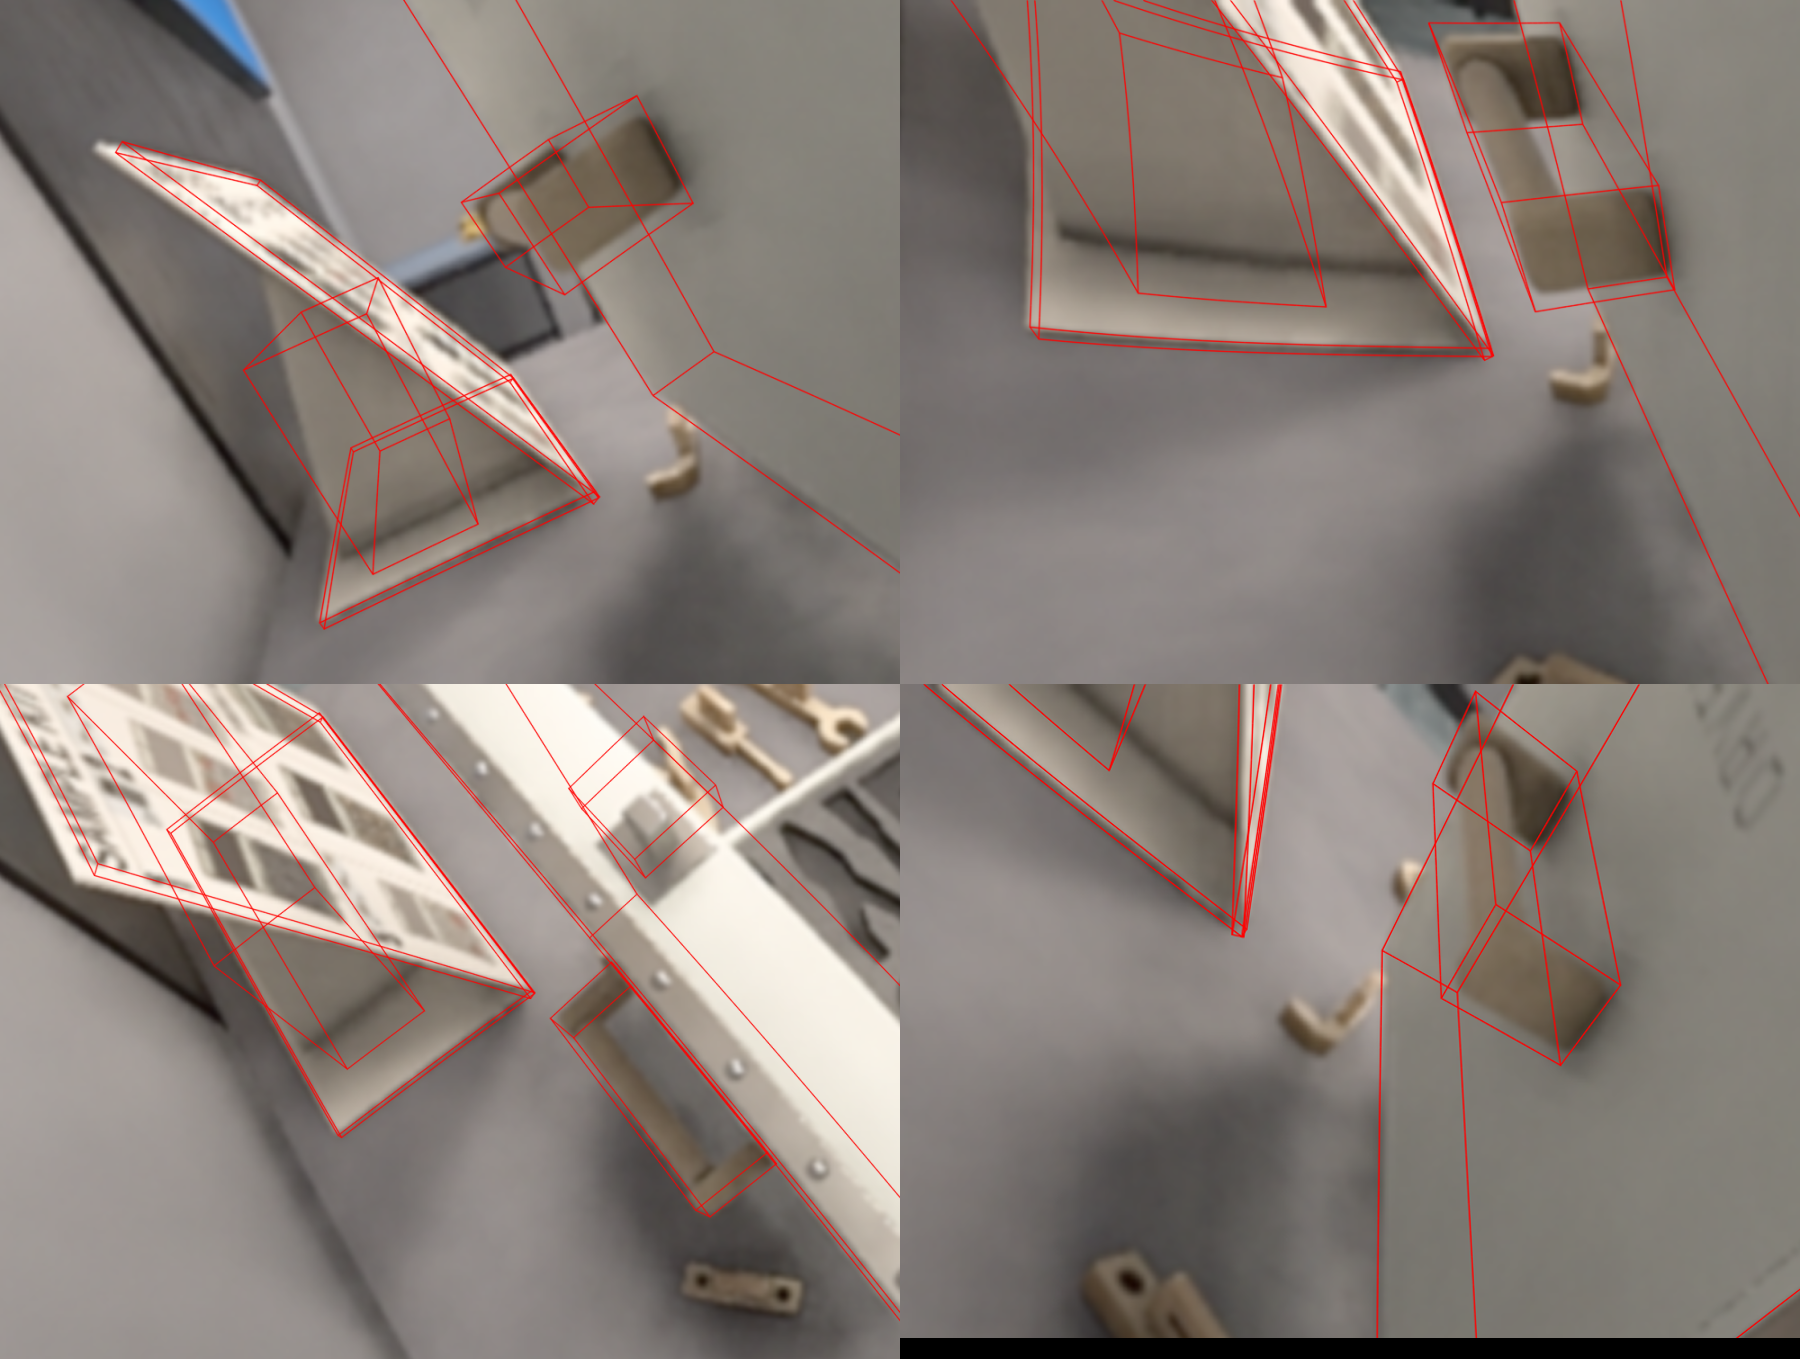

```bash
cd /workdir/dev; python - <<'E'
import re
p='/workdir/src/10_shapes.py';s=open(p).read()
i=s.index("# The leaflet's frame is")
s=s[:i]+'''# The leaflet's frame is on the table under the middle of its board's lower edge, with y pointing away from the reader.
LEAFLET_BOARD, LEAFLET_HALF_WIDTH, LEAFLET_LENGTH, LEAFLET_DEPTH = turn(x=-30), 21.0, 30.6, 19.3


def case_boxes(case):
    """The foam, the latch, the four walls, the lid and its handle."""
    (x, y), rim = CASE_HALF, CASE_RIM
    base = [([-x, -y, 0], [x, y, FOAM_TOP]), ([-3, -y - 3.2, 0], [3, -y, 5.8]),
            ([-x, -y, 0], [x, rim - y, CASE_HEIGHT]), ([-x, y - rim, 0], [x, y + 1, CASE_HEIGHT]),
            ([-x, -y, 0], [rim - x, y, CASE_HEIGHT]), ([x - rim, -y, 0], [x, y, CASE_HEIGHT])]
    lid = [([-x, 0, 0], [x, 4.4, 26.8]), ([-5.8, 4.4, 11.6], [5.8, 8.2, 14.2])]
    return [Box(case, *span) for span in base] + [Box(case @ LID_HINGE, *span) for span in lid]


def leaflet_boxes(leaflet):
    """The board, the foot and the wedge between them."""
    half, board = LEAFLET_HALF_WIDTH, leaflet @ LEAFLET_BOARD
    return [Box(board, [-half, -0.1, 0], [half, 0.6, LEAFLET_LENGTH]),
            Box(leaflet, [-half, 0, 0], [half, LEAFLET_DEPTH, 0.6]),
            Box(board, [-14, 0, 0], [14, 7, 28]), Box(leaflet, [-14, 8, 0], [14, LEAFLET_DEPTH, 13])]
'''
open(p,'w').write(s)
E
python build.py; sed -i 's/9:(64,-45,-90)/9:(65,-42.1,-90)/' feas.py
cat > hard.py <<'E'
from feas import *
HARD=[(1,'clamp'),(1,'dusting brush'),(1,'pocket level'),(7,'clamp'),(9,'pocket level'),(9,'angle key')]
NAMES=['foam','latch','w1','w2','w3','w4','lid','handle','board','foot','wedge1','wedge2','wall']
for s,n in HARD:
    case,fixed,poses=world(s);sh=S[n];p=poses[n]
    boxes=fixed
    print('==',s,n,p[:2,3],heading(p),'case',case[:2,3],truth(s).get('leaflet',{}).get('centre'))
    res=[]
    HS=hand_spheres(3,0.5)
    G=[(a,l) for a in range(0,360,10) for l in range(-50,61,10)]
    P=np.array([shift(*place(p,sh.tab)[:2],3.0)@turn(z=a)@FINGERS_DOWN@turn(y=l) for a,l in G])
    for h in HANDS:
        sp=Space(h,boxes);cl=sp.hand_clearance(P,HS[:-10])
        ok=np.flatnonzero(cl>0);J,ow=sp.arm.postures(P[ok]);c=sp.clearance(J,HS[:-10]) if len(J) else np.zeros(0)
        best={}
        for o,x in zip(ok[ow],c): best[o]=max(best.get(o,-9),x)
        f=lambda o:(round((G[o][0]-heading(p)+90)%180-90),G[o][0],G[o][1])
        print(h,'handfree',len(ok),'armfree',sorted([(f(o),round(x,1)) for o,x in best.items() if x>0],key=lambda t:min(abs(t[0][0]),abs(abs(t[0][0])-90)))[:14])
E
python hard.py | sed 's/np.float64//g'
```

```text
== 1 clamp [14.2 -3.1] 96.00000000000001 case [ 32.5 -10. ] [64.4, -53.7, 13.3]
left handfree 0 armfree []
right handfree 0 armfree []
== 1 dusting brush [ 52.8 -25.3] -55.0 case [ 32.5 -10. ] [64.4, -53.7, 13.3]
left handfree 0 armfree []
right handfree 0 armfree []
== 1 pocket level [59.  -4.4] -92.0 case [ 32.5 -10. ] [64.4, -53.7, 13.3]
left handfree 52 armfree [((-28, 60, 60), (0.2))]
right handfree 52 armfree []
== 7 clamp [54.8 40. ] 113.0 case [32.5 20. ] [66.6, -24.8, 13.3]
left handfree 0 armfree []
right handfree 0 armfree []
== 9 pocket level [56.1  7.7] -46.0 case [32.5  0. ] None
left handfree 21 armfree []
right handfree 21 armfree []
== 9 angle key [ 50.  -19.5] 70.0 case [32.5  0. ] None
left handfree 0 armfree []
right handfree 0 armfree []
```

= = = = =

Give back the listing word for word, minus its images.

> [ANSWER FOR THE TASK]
```bash
cd /workdir/dev; python - <<'E'
import re
p='/workdir/src/10_shapes.py';s=open(p).read()
i=s.index("# The leaflet's frame is")
s=s[:i]+'''# The leaflet's frame is on the table under the middle of its board's lower edge, with y pointing away from the reader.
LEAFLET_BOARD, LEAFLET_HALF_WIDTH, LEAFLET_LENGTH, LEAFLET_DEPTH = turn(x=-30), 21.0, 30.6, 19.3


def case_boxes(case):
    """The foam, the latch, the four walls, the lid and its handle."""
    (x, y), rim = CASE_HALF, CASE_RIM
    base = [([-x, -y, 0], [x, y, FOAM_TOP]), ([-3, -y - 3.2, 0], [3, -y, 5.8]),
            ([-x, -y, 0], [x, rim - y, CASE_HEIGHT]), ([-x, y - rim, 0], [x, y + 1, CASE_HEIGHT]),
            ([-x, -y, 0], [rim - x, y, CASE_HEIGHT]), ([x - rim, -y, 0], [x, y, CASE_HEIGHT])]
    lid = [([-x, 0, 0], [x, 4.4, 26.8]), ([-5.8, 4.4, 11.6], [5.8, 8.2, 14.2])]
    return [Box(case, *span) for span in base] + [Box(case @ LID_HINGE, *span) for span in lid]


def leaflet_boxes(leaflet):
    """The board, the foot and the wedge between them."""
    half, board = LEAFLET_HALF_WIDTH, leaflet @ LEAFLET_BOARD
    return [Box(board, [-half, -0.1, 0], [half, 0.6, LEAFLET_LENGTH]),
            Box(leaflet, [-half, 0, 0], [half, LEAFLET_DEPTH, 0.6]),
            Box(board, [-14, 0, 0], [14, 7, 28]), Box(leaflet, [-14, 8, 0], [14, LEAFLET_DEPTH, 13])]
'''
open(p,'w').write(s)
E
python build.py; sed -i 's/9:(64,-45,-90)/9:(65,-42.1,-90)/' feas.py
cat > hard.py <<'E'
from feas import *
HARD=[(1,'clamp'),(1,'dusting brush'),(1,'pocket level'),(7,'clamp'),(9,'pocket level'),(9,'angle key')]
NAMES=['foam','latch','w1','w2','w3','w4','lid','handle','board','foot','wedge1','wedge2','wall']
for s,n in HARD:
    case,fixed,poses=world(s);sh=S[n];p=poses[n]
    boxes=fixed
    print('==',s,n,p[:2,3],heading(p),'case',case[:2,3],truth(s).get('leaflet',{}).get('centre'))
    res=[]
    HS=hand_spheres(3,0.5)
    G=[(a,l) for a in range(0,360,10) for l in range(-50,61,10)]
    P=np.array([shift(*place(p,sh.tab)[:2],3.0)@turn(z=a)@FINGERS_DOWN@turn(y=l) for a,l in G])
    for h in HANDS:
        sp=Space(h,boxes);cl=sp.hand_clearance(P,HS[:-10])
        ok=np.flatnonzero(cl>0);J,ow=sp.arm.postures(P[ok]);c=sp.clearance(J,HS[:-10]) if len(J) else np.zeros(0)
        best={}
        for o,x in zip(ok[ow],c): best[o]=max(best.get(o,-9),x)
        f=lambda o:(round((G[o][0]-heading(p)+90)%180-90),G[o][0],G[o][1])
        print(h,'handfree',len(ok),'armfree',sorted([(f(o),round(x,1)) for o,x in best.items() if x>0],key=lambda t:min(abs(t[0][0]),abs(abs(t[0][0])-90)))[:14])
E
python hard.py | sed 's/np.float64//g'
```

```text
== 1 clamp [14.2 -3.1] 96.00000000000001 case [ 32.5 -10. ] [64.4, -53.7, 13.3]
left handfree 0 armfree []
right handfree 0 armfree []
== 1 dusting brush [ 52.8 -25.3] -55.0 case [ 32.5 -10. ] [64.4, -53.7, 13.3]
left handfree 0 armfree []
right handfree 0 armfree []
== 1 pocket level [59.  -4.4] -92.0 case [ 32.5 -10. ] [64.4, -53.7, 13.3]
left handfree 52 armfree [((-28, 60, 60), (0.2))]
right handfree 52 armfree []
== 7 clamp [54.8 40. ] 113.0 case [32.5 20. ] [66.6, -24.8, 13.3]
left handfree 0 armfree []
right handfree 0 armfree []
== 9 pocket level [56.1  7.7] -46.0 case [32.5  0. ] None
left handfree 21 armfree []
right handfree 21 armfree []
== 9 angle key [ 50.  -19.5] 70.0 case [32.5  0. ] None
left handfree 0 armfree []
right handfree 0 armfree []
```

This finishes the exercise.